Nistagmus mengacu pada gerakan osilasi yang ritmik dan berulang dari

bola mata. Stimulasi pada kanal semisirkular paling sering menyebabkan “jerk

nystagmus”, yang memiliki karakteristik fase lambat (gerakan lambat pada satu

arah) diikuti oleh fase cepat (kembali dengan cepat ke posisi semula). Arah dari

nistagmus ditentukan oleh eksitasi saraf ampula pada kanal yang terkena oleh

sambungan langsung dengan otot ektraokular. Setiap kanal yang terkena

kanalitiasis memiliki karakteristik nistagmus tersendiri. Kanalitiasis mengacu

pada partikel kalsium yang bergerak bebas dalam kanal semisirkular. Sedangkan

kupulolitiasis mengacu pada kondisi yang lebih jarang dimana partikel kalsium

melekat pada kupula itu sendiri.
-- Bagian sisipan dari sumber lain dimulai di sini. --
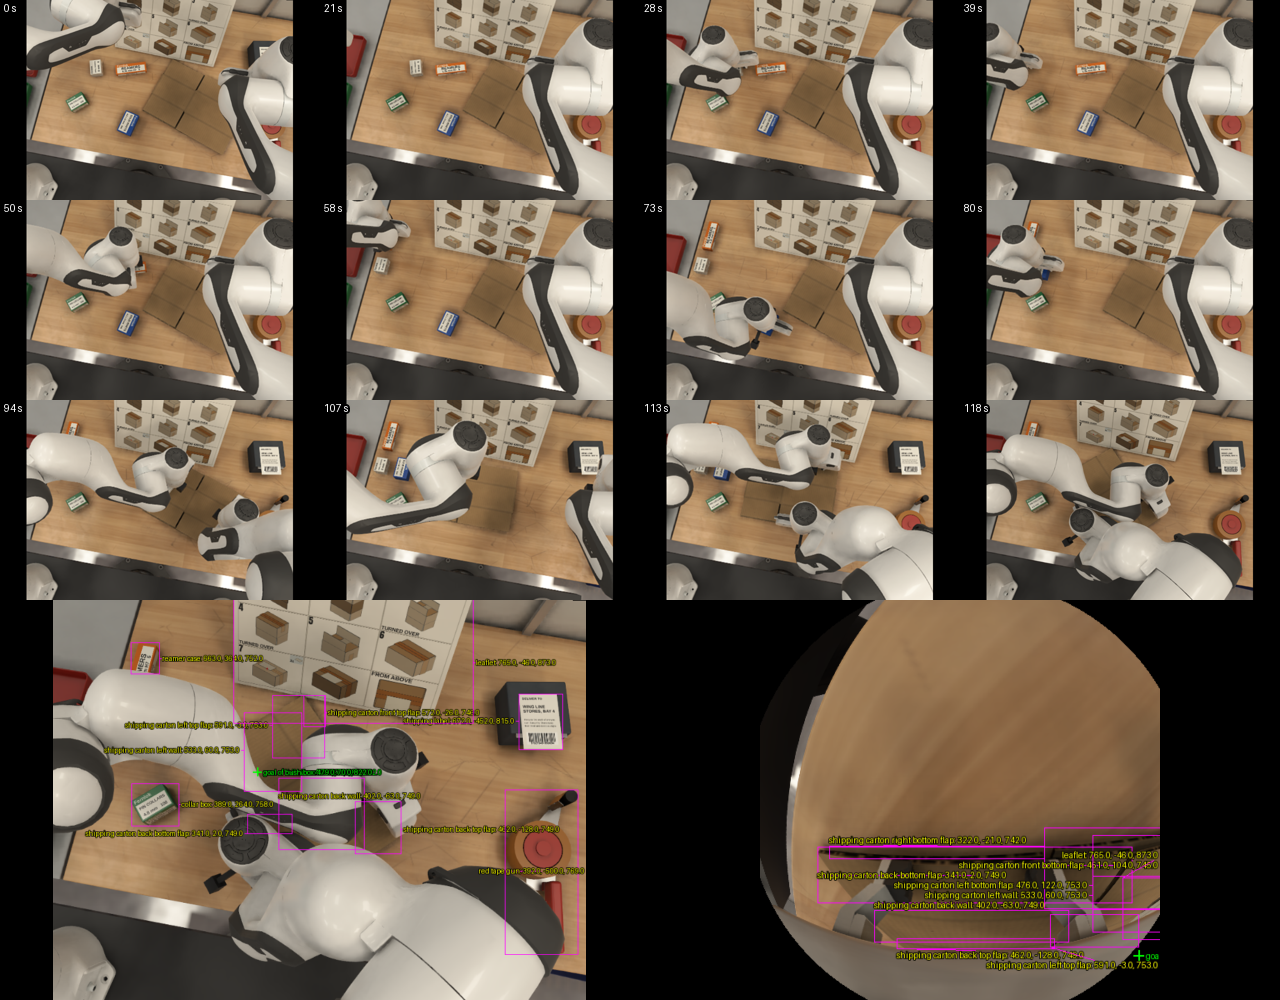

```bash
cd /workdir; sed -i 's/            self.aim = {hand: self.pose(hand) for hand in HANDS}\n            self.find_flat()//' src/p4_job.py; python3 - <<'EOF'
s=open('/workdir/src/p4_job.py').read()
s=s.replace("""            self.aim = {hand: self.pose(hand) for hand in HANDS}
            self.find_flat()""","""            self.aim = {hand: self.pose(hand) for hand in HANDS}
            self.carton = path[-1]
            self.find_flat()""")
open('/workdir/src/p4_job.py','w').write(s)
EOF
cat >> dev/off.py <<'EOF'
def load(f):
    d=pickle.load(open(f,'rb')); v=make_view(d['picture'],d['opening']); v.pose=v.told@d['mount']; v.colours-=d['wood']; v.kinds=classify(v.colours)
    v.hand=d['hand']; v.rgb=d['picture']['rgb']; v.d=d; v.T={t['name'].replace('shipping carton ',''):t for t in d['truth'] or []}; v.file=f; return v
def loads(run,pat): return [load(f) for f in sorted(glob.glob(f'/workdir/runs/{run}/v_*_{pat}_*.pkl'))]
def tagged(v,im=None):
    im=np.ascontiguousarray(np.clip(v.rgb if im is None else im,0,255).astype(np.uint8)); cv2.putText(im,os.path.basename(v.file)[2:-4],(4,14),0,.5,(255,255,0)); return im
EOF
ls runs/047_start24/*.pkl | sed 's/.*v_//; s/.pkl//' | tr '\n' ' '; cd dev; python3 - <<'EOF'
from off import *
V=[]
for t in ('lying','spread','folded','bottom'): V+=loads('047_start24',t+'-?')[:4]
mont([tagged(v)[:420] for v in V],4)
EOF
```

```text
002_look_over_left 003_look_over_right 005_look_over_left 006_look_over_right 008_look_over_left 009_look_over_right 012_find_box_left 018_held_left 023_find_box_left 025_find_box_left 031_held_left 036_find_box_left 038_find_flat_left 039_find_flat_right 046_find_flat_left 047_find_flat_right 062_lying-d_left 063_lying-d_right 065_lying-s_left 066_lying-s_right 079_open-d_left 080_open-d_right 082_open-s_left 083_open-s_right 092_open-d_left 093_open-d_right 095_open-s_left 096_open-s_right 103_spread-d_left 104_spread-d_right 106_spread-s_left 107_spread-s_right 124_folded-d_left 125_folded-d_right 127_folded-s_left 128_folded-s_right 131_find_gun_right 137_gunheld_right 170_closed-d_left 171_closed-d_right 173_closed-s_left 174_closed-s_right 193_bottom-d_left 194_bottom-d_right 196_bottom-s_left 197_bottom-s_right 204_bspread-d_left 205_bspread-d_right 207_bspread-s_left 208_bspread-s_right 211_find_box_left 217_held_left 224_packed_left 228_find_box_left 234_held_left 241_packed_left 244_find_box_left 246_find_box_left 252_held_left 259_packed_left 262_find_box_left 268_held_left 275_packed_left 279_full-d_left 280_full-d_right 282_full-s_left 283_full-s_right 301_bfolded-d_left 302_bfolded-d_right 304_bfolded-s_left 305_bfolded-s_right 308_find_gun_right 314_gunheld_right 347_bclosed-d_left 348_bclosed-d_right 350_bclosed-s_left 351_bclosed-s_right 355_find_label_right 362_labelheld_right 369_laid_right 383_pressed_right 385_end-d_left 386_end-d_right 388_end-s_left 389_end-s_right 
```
Konsep “calcium jam” pernah diusulkan untuk

menunjukkan partikel kalsium yang kadang dapat bergerak, tetapi kadang terjebak

dalam kanal.2,4

Alasan terlepasnya kristal kalsium karbonat dari makula belum dipahami

dengan pasti. Debris kalsium dapat pecah karena trauma atau infeksi virus, tapi

pada banyak keadaan dapat terjadi tanpa trauma atau penyakit yang belum

diketahui. Mungkin ada kaitannya dengan perubahan protein dan matriks gelatin

dari membran otolith yang berkaitan dengan usia. Pasien dengan BPPV diketahui

lebih banyak terkena osteopenia dan osteoporosis daripada kelompok kontrol, dan

mereka dengan BPPV berulang cenderung memiliki skor densitas tulang yang

terendah. Pengamatan ini menunjukkan bahwa lepasnya otokonia dapat sejalan

dengan demineralisasi tulang pada umumnya. Tetapi perlu ditentukan apakah

terapi osteopenia atau osteoporosis berdampak pada kecenderungan terjadinya

BPPV berulang.2

11
Otokonia ditemukan pada 85-95 persen pasien pada kanalis semisirkularis

posterior dibandingkan dengan kanalis semisirkularis horizontal. Sekitar 85

persen unilateral, dan 8 persen pada kedua kanal posterior. Kanal horizontal

terkena sekitar 5 persen dari kasus dan keterlibatan kanal anterior jarang. Pada

tahun 1992, partikel yang mengambang bebas diidentifikasi di kanalis

semisirkularis posterior ketika prosedur operasi. 12-15 Temuan ini mendukung

teori kanalitiasis terkait penyebab dari BPPV.2

2.5 Gejala Klinis

Gejala yang dikeluhkan adalah vertigo yang datang tiba-tiba pada

perubahan posisi kepala, beberapa pasien dapat mengatakan dengan tepat posisi

tertentu yang menimbulkan keluhan vertigonya. Biasanya vertigo dirasakan sangat

berat, berlangsung singkat hanya beberapa detik saja walaupun penderita

merasakannya lebih lama.3

2.6 Diagnosis

2.6.1 Anamnesis

Pasien biasanya mengeluh vertigo dengan onset akut kurang dari 10-30

detik akibat perubahan posisi kepala dan tidak disertai dengan gejala tambahan

selain mual pada beberapa pasien. Posisi yang memicu adalah berbalik di tempat

tidur pada posisi lateral, bangun dari tempat tidur, melihat ke atas dan belakang,

dan membungkuk.2

Beberapa pasien yang rentan terhadap mabuk (motion sickness) mungkin

merasa mual dan pusing selama berjam-jam setelah serangan vertigo, tetapi

kebanyakan pasien merasa baik-baik saja di antara episode vertigo. Jika pasien

12
melaporkan episode vertigo spontan, atau vertigo yang berlangsung lebih dari 1

atau 2 menit, atau jika episode vertigo tidak pernah terjadi di tempat tidur atau

dengan perubahan posisi kepala, maka kita harus mempertanyakan diagnosis dari

BPPV.2

2.6.2 Pemeriksaan Fisik

a. Tes Dix-Hallpike

Tes ini tidak boleh dilakukan pada pasien yang memiliki masalah dengan

leher dan punggung. Tujuannya adalah untuk memprovokasi serangan vertigo dan

untuk melihat adanya nistagmus. Cara melakukannya sebagai berikut :

1. Pertama-tama jelaskan pada penderita mengenai prosedur pemeriksaan, dan

vertigo mungkin akan timbul namun menghilang setelah beberapa detik.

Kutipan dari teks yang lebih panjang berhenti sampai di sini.